MIAMI — As soon as it was announced that Joel Embiid would play in Game 3 the night centered on the 76ers big man, and his mask.
What would the mask look like? How would Embiid fare on the court with his new protective gear? Would the mask hold up under the physical nature of the game?
Sixers coach Brett Brown said that the aesthetics of the mask would be a surprise when he was asked in his pregame media availability. In Embiid’s early warm-up time on the court, roughly an hour before tip-off, he elected to keep the mask off, holding everyone in suspense. But the answers eventually came.
It was a dark-tinted mask with a clear protective goggle-like lens attachment. Embiid did just fine, finishing with 23 points, seven rebounds, four assists, three blocked shots, and one steal. And, he went through three masks iterations in the course of his 30 minutes, 21 seconds on the floor.
At the 7-minute, 56-second mark in the second quarter of the Sixers 128-108 win, while Embiid was battling against Kelly Olynyk, the goggle portion, which attaches on the inside of the mask fell out. Seconds later Justise Winslow stepped on the lens, then picked it up and appeared to try to break it.
— Jeff Eisenband (@JeffEisenband) April 20, 2018
“You could see the energy in the game, I think Justise came over and tried to crush one of the masks, fortunately we had a mask in the bullpen,” Brown said with a smile adding that he thinks Winslow’s actions showed an aggressive playoff mentality.
Winslow didn’t confirm or deny that he intentionally stepped on the goggles.
“We were smack talking, trash talking, but no love lost,” he said of Embiid.
No love lost is right. When Embiid addressed the situation he had a message for Winslow and the Miami Heat.

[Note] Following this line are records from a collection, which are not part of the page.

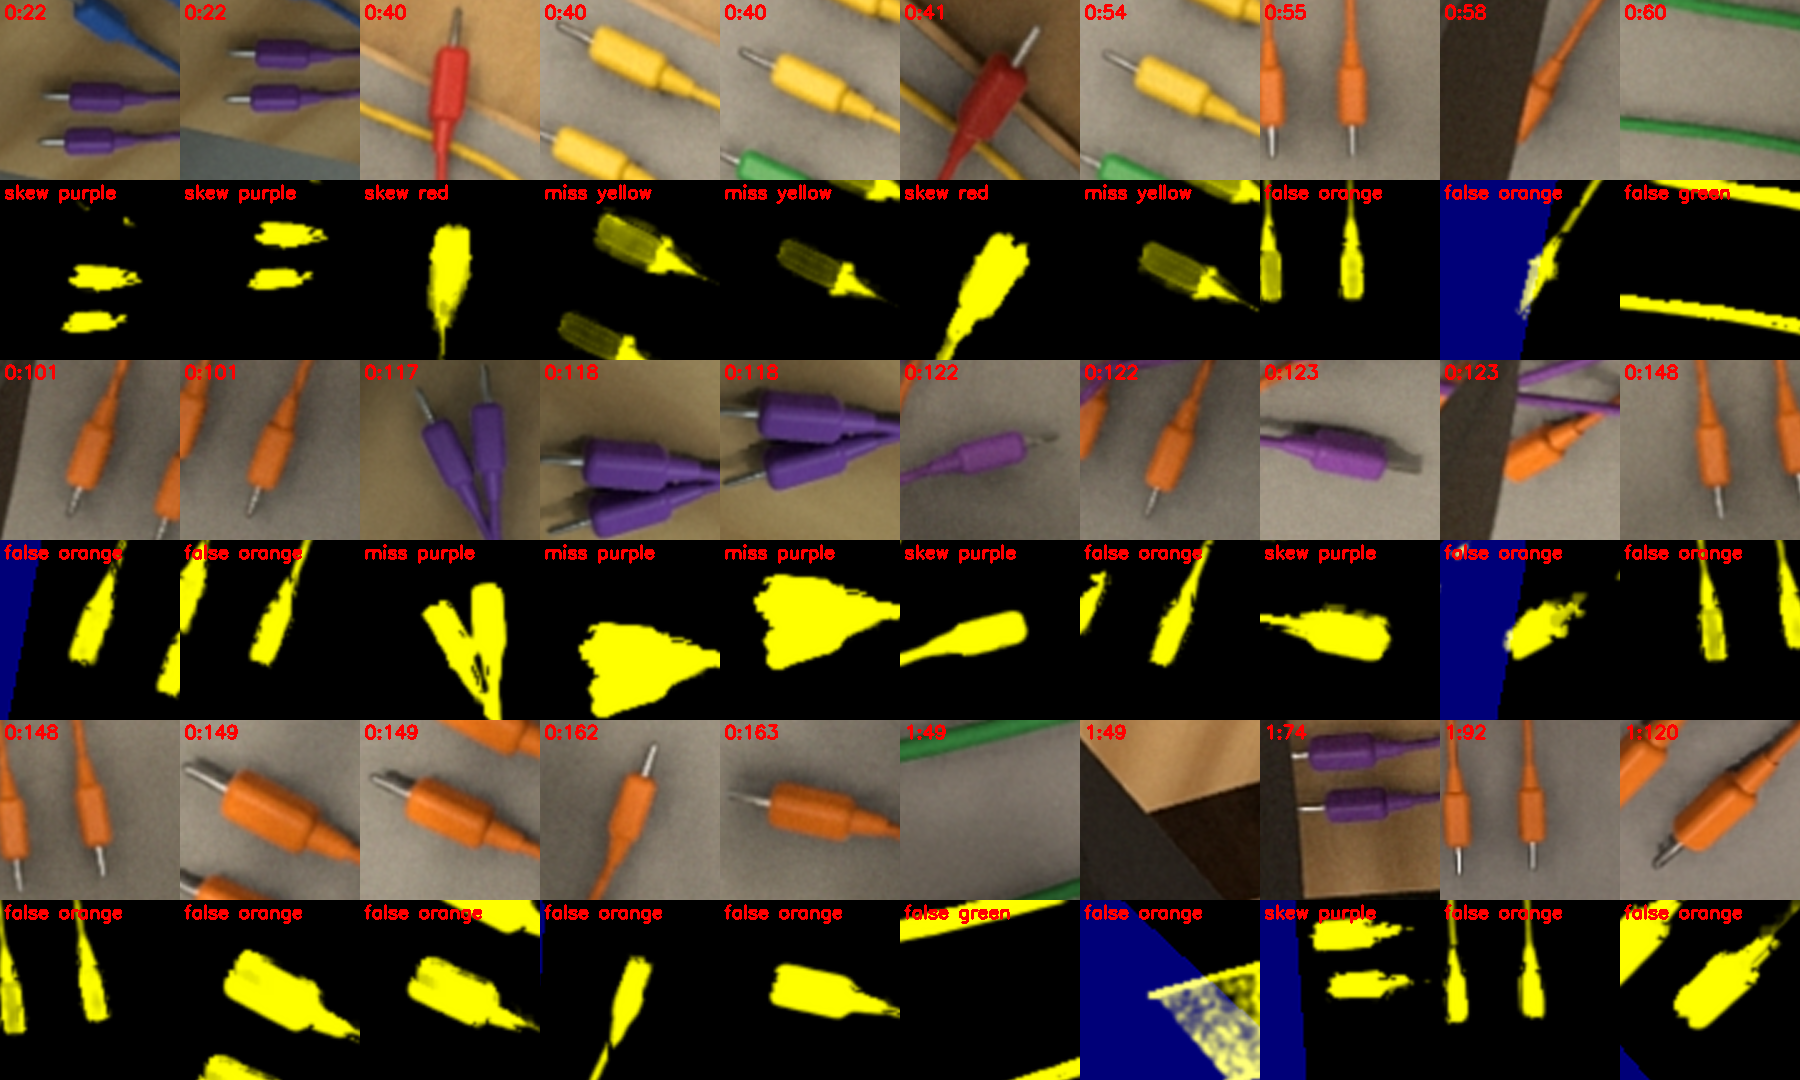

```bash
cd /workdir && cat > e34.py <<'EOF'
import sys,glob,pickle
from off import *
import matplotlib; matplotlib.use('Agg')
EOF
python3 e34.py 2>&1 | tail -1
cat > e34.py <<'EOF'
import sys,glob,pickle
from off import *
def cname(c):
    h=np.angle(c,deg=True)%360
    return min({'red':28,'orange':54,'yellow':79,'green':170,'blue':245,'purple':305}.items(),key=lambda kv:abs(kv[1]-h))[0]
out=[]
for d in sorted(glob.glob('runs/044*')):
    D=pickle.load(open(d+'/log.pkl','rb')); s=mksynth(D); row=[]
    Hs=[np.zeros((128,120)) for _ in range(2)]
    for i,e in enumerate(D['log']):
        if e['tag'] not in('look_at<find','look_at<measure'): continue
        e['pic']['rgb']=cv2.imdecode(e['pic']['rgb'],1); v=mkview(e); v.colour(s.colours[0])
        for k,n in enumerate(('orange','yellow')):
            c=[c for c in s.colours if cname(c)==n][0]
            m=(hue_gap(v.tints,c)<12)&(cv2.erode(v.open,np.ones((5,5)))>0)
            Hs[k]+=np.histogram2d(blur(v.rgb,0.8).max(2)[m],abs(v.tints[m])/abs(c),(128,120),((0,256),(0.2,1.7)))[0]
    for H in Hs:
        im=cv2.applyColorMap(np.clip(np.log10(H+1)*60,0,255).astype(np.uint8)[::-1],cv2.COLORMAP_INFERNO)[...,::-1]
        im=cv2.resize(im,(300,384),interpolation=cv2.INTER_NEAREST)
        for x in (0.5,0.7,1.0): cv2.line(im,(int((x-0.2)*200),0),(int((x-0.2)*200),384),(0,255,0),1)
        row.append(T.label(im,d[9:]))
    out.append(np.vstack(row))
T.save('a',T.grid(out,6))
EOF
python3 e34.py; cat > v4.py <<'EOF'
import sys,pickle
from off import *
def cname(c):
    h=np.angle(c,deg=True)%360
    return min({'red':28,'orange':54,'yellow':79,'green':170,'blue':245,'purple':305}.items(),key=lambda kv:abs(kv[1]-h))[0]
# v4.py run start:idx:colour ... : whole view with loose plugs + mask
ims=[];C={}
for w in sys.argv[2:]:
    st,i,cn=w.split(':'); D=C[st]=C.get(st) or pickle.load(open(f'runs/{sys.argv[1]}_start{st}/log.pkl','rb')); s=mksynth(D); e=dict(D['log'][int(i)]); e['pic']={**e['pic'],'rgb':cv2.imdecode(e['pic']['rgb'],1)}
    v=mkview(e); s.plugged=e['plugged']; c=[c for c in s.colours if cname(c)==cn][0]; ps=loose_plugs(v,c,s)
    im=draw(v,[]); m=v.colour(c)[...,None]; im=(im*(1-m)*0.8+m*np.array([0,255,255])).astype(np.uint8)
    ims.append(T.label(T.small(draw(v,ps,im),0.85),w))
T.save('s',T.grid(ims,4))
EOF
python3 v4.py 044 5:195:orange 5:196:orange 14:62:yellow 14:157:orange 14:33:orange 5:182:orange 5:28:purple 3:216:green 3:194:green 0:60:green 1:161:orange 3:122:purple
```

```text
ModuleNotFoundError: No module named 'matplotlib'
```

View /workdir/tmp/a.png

“Justise stepped on it and tried to break it with his hands,” Embiid said. “Little do they know that I have about 50 of them so it’s going to take much more than that to get me out of this series. I’m going to be a nightmare for them.”
The second mask fumble came with 8:27 left in the third quarter when Embiid was fouled on his way to the basket by Hassan Whiteside. As the foul was happening, Whiteside’s arm went across Embiid’s face, pulling the mask down, blocking his view. After Embiid hit the deck he threw the mask to the floor in frustration. The lens once again popped out.
“I can only imagine the restriction he probably felt wearing the mask and plus the lens,” Brown said after the game.
He had been practicing and warming up in recent weeks with a semi-transparent, black-tinted mask. There was speculation whether or not he would play in a darker mask because in the past, players who have worn black masks have been asked by the NBA to switch to a clear mask, even though the NBA’s official rule book do not say anything about the color of protective guards.
The NBA rule reads as follows:
“The officials shall not permit any player to wear equipment which, in their judgment, is dangerous to other players. Any equipment which is of hard substance (casts, splints, guards and braces) must be padded or foam covered and have no exposed sharp or cutting edge. All the face masks and eye or nose protectors must be approved by NBA Basketball Operations and conform to the contour of the face and have no sharp or protruding edges.”
The most recent black-mask situation in the NBA came in 2014 when LeBron James, with the Miami Heat, wore a black mask to protect a broken nose. He wore the mask for just one game before commissioner Adam Silver requested he change to a clear mask.
Kobe Bryant and Kyrie Irving are two players who have also worn a black mask in recent years, both only wearing them in one game before switching to a clear version.
Before the game Brown said there needed to be league approval of the mask before Embiid played, so it looks like he will be continuing on with the dark color.
Embiid said that dealing with the mask is “annoying” and gets foggy, but dealing with it is what is required of him, and he is willing to do whatever it takes to play. He added that he thinks he will have to wear the mask for roughly eight weeks, which is the expected full healing time following his March 31 surgery.
That means if the Sixers, now with a 2-1 series lead over the Heat, continue to win we will be seeing a lot of Embiid and a lot of his mask. Who knows, we may even get to see all 50 of them at this rate.